Сутки безвылазно сидел я дома, потом, вспугнутый чем-то, помчался в Дмитров: и деньги старикам дать, и перед Анютой — вот уж что совсем дико! — повиниться. А у нее нарастала близорукость, спастись от нее помогла бы врачиха в переулке за рынком, она лечила таких детей, и очень удачно. Деньги, деньги, деньги…

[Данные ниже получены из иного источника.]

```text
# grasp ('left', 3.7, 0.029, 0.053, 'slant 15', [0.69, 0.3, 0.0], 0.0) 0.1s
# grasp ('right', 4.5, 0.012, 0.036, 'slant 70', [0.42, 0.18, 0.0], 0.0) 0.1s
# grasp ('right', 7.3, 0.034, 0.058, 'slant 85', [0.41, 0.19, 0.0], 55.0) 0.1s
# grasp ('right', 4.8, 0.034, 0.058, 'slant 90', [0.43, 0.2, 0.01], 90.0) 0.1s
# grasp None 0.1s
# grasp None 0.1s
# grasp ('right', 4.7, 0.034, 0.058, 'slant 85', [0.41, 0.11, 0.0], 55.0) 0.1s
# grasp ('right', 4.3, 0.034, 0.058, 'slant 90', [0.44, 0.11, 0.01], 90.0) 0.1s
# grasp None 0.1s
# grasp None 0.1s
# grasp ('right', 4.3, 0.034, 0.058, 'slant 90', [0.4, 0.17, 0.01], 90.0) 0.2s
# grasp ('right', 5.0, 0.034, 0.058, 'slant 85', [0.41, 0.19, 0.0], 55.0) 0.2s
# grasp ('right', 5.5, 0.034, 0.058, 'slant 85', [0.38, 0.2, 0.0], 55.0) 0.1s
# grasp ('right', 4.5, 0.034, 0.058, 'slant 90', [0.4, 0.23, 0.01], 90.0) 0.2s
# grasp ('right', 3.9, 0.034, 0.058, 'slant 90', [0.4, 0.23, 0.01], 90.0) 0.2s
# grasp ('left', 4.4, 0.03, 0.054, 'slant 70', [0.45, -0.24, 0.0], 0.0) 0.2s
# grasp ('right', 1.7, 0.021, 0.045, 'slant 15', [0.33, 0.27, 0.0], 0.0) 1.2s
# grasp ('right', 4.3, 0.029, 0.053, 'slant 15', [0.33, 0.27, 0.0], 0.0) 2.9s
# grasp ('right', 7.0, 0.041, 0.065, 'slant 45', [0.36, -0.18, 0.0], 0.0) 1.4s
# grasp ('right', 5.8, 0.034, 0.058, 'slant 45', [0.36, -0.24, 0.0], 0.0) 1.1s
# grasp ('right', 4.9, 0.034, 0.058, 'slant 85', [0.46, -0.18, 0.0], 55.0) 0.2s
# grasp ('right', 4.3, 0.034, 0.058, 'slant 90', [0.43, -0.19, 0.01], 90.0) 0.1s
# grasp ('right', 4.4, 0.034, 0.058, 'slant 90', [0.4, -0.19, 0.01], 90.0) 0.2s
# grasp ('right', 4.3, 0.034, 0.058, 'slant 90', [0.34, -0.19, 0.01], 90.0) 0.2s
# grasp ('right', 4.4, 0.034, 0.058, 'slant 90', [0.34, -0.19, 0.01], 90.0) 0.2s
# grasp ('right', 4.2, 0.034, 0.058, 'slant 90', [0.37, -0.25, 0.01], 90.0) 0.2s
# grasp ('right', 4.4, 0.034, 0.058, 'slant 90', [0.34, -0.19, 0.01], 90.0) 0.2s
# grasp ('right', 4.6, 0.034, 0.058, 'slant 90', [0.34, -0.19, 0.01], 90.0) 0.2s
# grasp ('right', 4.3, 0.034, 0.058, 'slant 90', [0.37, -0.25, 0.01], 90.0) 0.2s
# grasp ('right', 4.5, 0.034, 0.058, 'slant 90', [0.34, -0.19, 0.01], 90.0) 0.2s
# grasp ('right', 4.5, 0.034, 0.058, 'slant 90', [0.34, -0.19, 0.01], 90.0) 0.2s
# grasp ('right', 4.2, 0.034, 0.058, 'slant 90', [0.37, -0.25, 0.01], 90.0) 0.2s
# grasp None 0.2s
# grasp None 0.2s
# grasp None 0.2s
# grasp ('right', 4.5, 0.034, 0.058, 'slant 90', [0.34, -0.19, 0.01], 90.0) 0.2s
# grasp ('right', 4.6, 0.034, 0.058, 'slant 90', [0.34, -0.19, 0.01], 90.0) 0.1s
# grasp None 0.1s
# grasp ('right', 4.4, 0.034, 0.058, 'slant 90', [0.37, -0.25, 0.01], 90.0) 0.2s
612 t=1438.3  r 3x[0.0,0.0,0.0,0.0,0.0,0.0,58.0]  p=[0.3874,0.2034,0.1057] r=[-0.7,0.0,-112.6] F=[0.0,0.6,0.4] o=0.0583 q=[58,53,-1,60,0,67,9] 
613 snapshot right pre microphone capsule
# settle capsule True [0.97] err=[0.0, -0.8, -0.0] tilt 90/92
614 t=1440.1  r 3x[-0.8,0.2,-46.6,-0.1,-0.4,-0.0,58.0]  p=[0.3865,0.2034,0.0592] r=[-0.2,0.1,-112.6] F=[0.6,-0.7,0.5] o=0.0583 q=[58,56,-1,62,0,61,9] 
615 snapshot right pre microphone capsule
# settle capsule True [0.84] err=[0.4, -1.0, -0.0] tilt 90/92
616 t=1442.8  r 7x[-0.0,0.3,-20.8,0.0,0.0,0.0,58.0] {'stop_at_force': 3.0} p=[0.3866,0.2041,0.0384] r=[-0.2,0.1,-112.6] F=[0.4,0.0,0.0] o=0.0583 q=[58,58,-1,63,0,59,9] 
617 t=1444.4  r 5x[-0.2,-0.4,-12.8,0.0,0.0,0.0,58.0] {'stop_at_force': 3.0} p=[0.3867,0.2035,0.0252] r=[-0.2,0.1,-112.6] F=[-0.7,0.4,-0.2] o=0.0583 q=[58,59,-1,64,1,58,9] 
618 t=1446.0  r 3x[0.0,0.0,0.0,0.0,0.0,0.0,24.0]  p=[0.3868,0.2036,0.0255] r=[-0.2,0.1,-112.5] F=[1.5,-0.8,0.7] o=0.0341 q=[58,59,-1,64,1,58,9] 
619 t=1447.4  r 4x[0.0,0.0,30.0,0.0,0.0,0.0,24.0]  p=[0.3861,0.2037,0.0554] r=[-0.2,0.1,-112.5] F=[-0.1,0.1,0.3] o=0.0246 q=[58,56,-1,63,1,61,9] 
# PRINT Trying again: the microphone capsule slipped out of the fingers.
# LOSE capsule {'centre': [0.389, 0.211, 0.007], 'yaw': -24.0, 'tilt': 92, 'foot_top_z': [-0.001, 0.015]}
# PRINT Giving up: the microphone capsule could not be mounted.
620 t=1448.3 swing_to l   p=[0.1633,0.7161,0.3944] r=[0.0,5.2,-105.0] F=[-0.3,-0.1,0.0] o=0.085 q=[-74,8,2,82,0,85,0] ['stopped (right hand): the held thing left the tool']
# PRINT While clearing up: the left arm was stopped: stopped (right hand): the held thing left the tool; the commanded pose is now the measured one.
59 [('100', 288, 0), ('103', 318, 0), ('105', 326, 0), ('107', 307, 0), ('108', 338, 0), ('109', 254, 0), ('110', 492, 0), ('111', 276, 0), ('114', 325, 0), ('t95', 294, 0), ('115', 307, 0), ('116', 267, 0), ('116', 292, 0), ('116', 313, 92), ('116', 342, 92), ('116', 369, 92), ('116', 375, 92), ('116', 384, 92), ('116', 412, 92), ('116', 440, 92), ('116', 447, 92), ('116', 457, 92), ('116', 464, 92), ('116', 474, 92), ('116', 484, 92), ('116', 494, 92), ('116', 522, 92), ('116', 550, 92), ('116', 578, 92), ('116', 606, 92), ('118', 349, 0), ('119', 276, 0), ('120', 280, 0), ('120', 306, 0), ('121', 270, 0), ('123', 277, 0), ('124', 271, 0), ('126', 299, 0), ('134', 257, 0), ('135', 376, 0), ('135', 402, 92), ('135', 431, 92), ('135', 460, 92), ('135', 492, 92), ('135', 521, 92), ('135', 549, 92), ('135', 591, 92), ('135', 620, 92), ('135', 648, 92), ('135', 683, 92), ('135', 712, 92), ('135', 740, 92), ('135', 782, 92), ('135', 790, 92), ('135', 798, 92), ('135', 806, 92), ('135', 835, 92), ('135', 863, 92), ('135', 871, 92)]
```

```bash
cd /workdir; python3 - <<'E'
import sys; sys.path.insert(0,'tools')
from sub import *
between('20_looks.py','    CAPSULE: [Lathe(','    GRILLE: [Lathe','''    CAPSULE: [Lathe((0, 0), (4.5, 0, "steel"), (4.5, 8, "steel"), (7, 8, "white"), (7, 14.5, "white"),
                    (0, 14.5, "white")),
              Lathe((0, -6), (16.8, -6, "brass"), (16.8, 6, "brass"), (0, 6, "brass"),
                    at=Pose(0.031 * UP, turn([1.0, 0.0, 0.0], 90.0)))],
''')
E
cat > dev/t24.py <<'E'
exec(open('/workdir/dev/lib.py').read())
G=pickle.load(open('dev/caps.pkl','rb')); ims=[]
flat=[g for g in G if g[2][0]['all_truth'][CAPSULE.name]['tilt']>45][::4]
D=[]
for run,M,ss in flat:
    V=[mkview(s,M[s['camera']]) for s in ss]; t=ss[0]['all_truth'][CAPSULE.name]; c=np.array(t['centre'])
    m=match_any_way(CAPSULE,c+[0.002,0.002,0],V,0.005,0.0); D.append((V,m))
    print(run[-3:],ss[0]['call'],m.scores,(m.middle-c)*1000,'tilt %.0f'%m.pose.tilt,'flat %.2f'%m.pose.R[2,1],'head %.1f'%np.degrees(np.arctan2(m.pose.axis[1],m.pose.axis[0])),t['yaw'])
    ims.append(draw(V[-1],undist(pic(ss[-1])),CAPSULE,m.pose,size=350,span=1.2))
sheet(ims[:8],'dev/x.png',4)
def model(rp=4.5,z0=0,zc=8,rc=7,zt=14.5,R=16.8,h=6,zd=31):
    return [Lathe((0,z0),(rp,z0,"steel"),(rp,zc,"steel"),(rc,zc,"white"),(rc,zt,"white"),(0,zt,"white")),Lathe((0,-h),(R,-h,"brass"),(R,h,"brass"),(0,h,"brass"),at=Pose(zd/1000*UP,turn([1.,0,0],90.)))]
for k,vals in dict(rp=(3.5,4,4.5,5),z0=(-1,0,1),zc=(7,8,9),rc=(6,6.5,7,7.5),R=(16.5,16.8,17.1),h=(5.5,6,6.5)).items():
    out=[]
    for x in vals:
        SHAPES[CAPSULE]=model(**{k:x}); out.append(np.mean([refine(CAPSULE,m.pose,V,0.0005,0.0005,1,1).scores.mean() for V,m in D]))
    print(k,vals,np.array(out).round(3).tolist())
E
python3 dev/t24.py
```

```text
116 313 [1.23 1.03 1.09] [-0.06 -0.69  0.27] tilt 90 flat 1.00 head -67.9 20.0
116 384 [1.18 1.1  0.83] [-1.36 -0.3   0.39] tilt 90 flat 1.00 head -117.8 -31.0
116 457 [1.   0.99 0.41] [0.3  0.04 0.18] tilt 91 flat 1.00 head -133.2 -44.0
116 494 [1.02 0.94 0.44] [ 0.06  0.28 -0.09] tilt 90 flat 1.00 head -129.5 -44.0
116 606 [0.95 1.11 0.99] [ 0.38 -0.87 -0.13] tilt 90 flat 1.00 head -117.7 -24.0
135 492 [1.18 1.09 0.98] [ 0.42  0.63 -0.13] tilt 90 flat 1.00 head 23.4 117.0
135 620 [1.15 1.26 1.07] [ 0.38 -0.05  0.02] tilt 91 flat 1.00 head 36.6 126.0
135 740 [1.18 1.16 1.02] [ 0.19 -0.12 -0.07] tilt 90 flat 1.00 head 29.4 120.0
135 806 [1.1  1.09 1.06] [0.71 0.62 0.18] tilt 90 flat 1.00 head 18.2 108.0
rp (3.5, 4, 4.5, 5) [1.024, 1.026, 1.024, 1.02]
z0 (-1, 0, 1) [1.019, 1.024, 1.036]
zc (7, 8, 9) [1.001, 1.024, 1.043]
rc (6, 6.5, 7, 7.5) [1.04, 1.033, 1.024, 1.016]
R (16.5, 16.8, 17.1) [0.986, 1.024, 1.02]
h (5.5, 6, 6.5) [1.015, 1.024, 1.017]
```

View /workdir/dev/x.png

За два дня, что пробыл в Дмитрове, яму на Губкина засыпали и покрыли дерном — я это сразу понял, в квартире академика появившись отнюдь не блудным сыном, и сам я закрыл уже глаза на нравственные или иные преграды, потому что таких преград ни в одной рукописи не встречал, ни один любовный треугольник не подходил по параметрам к тому приятному безобразию, что учинила со мной судьба. Нестесненно смотрел в глаза супругу, обманувшему меня и орогатенному мною; я поведал о путешествии в Дмитров; академик живо заинтересовался Анютой, повздыхал, блок недоступных мне сигарет «Данхилл» придвинул к моему локтю, одну пачку я извлек, пошел курить и дождался Евгении с коляской. Она рукой закрыла глазок соседней квартиры, холодной щекой коснулась моих губ и шепнула: «Всегда, всегда…» Мальчик лупил на нас крупные глазищи.

Прошло еще несколько дней — и все устаканилось. Втроем решали проблему: как мне жить и работать в Москве так, чтоб не косилась Лубянка. Член Союза писателей имел право на личного секретаря, кто ему платил 70 рублей в месяц — непонятно, диссиденты, со всех работ уволенные, скрывались от милиции и статьи о тунеядстве, такими секретарями нанявшись через ЖЭКи. Академикам полагались секретари и референты, но на оформление их кучу бумаг изведешь, черновую же работу делали лаборанты или мэнээсы, бесправная орава эта где-то утверждалась, но у академика, рядом со мной сидевшего на кухне (Евгения стряпала что-то), не было даже кафедры, всего шесть часов в неделю читался им спецкурс в Бауманском.

— Наймите меня своим секретарем! — предложила вдруг Евгения, крошившая лук в кастрюлю и утиравшая слезы.